Dump of PyObject pyObj:
0000000000601640:  00 00 00 00 00 00 00 00 00 00 00 00 00 00 00 00
0000000000601650:  00 00 00 00 00 00 00 00 00 00 00 00 00 00 00 00
Dump of Wrapper1 wrap1:
0000000000601600:  00 00 00 00 00 00 00 00 00 00 00 00 00 00 00 00
0000000000601610:  00 00 00 00 00 00 00 00 00 00 00 00 00 00 00 00
0000000000601620:  00 00 00 00 00 00 00 00
Dump of Wrapper1Derived wrap1D:
00000000006015c0:  00 00 00 00 00 00 00 00 00 00 00 00 00 00 00 00
00000000006015d0:  00 00 00 00 00 00 00 00 00 00 00 00 00 00 00 00
00000000006015e0:  00 00 00 00 00 00 00 00 00 00 00 00 00 00 00 00
Dump of Wrapper2 wrap2:
0000000000601580:  00 00 00 00 00 00 00 00 00 00 00 00 00 00 00 00
0000000000601590:  00 00 00 00 00 00 00 00 00 00 00 00 00 00 00 00
00000000006015a0:  00 00 00 00 00 00 00 00
Dump of Wrapper3 wrap3:
0000000000601540:  d8 0e 40 00 00 00 00 00 00 00 00 00 00 00 00 00
0000000000601550:  00 00 00 00 00 00 00 00 00 00 00 00 00 00 00 00
0000000000601560:  00 00 00 00 00 00 00 00 7b 00 00 00 00 00 00 00

Live Demo on coliru

The dumps of pyObj, wrap1, wrap1D, wrap2 consists of 00s only – no wonder, I made them static. wrap3 looks a bit different, partly because of the constructor (7b == 123) and partly because the C++ compiler put a VMT ponter into the class instance to which d8 0e 40 very probably belongs to. (I assume that a VMT pointer has the size of any function pointer but I don't know really how the compiler organizes things internally.)
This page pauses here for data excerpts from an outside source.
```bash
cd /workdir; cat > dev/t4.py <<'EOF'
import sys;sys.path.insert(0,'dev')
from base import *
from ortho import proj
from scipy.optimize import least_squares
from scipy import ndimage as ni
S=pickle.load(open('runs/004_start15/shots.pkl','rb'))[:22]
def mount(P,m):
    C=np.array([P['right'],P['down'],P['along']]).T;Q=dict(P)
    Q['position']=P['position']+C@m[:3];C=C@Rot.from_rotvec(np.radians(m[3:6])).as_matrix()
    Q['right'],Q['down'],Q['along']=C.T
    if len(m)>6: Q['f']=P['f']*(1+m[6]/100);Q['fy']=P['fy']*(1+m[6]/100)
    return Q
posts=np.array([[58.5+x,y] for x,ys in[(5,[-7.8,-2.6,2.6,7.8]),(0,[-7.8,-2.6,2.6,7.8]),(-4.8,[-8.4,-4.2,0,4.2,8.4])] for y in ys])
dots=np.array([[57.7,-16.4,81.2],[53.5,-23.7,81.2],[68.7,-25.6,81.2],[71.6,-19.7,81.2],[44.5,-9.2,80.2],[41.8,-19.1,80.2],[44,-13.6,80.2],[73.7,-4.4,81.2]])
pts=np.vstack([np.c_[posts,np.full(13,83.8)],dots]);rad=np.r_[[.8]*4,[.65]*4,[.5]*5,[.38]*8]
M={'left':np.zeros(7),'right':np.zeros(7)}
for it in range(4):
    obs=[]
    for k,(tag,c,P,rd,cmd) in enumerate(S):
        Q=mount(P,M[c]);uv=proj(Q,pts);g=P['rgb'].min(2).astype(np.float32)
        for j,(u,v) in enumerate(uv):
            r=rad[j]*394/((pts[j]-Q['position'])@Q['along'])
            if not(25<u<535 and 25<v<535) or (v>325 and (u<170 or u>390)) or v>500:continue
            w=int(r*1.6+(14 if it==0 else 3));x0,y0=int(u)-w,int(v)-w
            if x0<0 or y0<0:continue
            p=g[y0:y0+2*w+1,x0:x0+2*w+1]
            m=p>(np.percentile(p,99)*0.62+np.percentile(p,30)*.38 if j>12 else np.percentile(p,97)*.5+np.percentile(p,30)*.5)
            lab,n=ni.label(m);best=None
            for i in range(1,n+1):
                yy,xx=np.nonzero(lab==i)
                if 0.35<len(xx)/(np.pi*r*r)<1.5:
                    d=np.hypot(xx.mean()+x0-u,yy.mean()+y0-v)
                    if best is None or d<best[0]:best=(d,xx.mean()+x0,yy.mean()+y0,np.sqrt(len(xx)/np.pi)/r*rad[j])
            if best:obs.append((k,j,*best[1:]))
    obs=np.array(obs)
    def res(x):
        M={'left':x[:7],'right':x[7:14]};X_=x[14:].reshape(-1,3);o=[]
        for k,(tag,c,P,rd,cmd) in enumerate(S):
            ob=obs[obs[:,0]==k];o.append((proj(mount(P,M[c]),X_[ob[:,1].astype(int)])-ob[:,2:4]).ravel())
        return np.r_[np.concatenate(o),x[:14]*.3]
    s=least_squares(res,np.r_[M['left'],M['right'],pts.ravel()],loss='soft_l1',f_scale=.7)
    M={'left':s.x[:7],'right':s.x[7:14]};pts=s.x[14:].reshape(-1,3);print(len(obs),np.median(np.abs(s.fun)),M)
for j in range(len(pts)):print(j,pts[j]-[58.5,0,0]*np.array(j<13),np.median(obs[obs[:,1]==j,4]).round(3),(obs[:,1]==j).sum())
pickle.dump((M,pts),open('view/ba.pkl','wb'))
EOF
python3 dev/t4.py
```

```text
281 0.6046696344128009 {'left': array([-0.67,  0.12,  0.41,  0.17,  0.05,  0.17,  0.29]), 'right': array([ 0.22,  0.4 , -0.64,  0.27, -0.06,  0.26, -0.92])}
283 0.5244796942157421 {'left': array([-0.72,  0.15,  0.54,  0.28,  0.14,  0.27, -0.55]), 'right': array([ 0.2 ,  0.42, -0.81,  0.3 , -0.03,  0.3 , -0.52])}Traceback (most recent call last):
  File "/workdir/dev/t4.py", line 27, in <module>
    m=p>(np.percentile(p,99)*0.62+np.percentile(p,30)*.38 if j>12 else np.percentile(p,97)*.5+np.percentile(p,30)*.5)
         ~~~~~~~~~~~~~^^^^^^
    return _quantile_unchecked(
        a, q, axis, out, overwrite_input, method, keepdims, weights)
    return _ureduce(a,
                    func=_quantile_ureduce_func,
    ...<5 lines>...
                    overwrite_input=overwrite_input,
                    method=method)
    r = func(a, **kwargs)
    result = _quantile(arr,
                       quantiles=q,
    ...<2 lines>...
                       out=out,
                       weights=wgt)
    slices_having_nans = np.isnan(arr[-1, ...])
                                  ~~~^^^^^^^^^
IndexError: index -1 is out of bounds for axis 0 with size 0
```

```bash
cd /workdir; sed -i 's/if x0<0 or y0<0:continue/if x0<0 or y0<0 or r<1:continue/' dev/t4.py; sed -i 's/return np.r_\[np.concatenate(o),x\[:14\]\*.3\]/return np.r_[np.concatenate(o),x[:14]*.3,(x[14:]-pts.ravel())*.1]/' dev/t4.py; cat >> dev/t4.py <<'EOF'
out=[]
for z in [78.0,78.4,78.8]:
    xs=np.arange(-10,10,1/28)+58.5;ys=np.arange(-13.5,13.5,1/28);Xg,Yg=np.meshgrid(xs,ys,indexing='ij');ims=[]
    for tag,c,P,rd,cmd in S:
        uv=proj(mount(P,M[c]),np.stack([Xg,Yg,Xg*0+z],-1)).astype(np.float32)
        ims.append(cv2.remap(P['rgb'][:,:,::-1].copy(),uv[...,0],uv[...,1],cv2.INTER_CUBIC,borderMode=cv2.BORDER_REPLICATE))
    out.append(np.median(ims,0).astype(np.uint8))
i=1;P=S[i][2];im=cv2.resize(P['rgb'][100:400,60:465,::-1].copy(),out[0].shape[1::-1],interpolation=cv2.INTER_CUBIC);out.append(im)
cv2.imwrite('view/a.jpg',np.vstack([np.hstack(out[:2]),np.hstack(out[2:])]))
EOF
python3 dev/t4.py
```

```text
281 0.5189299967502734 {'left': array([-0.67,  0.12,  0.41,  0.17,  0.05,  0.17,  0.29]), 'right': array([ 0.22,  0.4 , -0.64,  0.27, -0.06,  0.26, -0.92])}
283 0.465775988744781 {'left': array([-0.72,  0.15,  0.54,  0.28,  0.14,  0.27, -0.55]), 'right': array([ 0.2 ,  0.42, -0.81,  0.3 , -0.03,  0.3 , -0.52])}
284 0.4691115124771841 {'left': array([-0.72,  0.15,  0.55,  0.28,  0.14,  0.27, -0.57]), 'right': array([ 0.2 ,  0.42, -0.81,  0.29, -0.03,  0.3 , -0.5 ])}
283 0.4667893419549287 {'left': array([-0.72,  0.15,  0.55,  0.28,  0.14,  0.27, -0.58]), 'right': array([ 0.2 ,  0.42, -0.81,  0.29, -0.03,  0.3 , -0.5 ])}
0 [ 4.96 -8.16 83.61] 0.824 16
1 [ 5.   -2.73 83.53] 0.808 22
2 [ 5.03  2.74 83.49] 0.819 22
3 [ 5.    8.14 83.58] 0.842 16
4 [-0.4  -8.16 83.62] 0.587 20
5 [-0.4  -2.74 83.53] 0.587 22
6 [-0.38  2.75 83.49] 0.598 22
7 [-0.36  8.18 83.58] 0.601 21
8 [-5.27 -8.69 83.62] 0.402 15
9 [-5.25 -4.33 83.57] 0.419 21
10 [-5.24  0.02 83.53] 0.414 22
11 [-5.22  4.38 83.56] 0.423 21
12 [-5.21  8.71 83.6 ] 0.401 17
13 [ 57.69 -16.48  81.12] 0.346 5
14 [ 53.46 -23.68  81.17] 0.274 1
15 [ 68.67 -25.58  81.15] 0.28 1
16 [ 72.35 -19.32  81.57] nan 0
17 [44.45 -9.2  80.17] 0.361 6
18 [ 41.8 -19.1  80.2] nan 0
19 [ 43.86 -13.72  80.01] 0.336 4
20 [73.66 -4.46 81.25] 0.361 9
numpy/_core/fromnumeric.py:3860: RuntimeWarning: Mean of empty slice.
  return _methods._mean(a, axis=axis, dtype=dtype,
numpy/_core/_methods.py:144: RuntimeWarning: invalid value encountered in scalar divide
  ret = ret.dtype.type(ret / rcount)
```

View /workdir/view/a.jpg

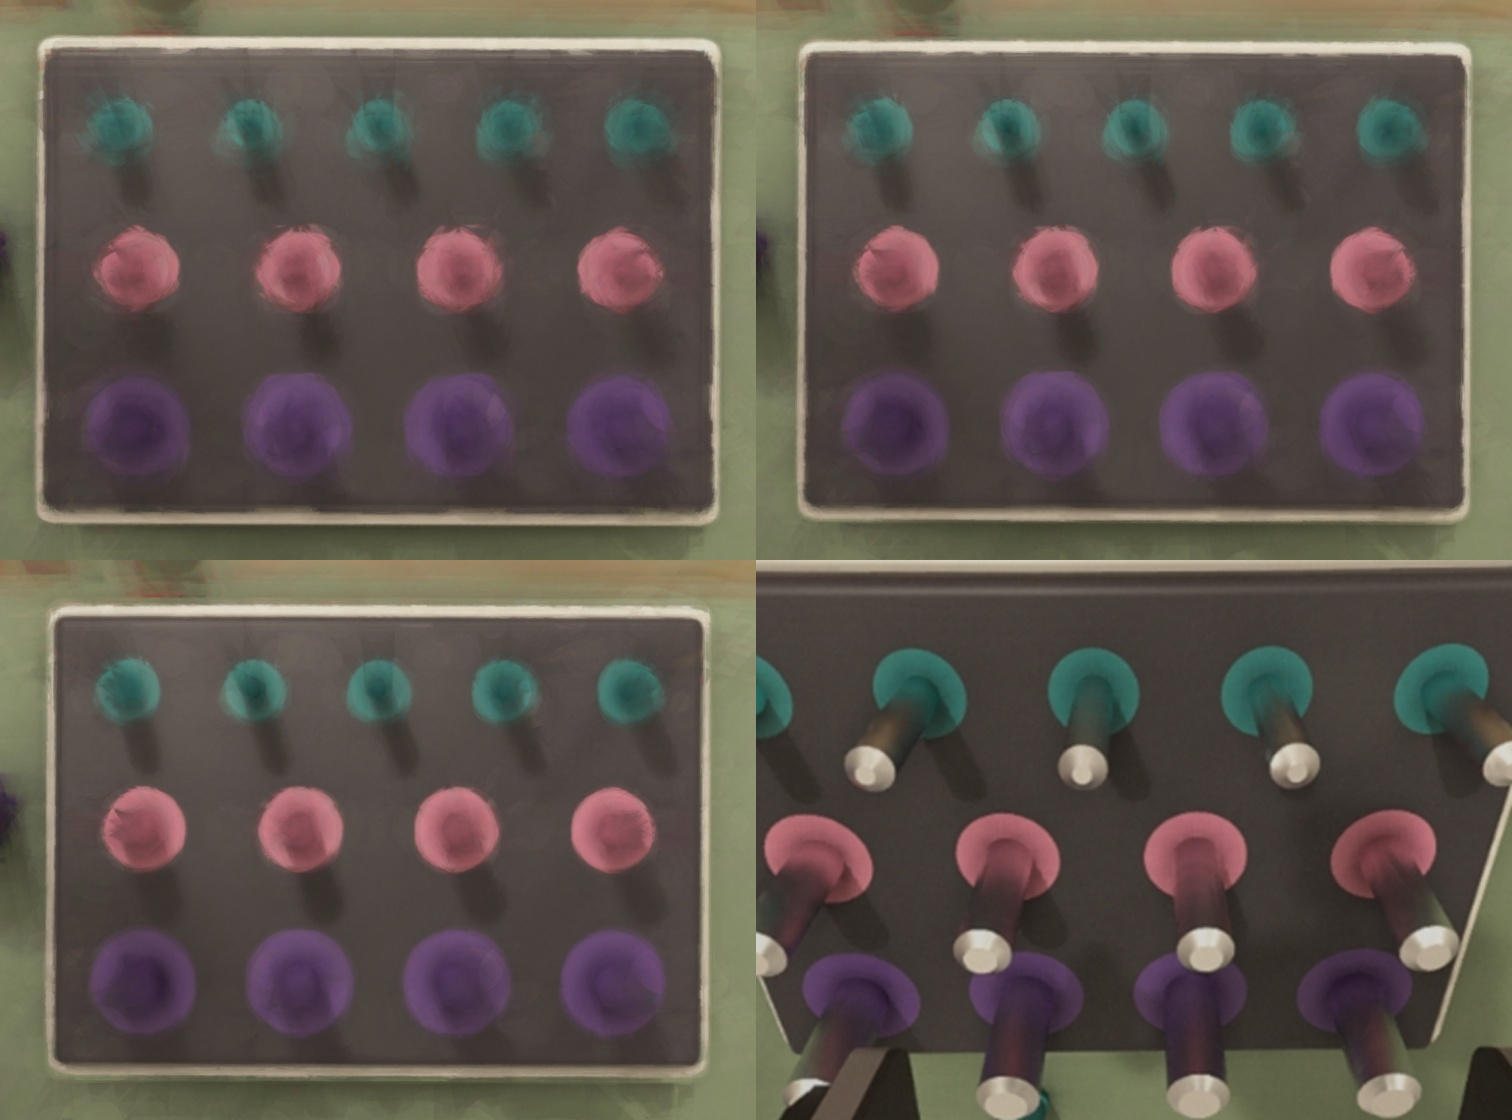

Imagine what happens when CPython takes the address of wrap3, casts it to PyObject*, and writes the _ob_next pointer which has offset 0 and is used to chain Python objects into a double-linked list. (Hopefully a crash or something else which makes things even worse.)

Imagine in turn what happens in OP's create function

static PyObject *B_new(PyTypeObject *type, PyObject *args, PyObject *kwds)
{
    B *self = (B*)type->tp_alloc(type, 0);
    new (self)B;
    return (PyObject*)self;
}

when the placement constructor of B overrides the initialization of the PyObject internals which probably happened in tp_alloc().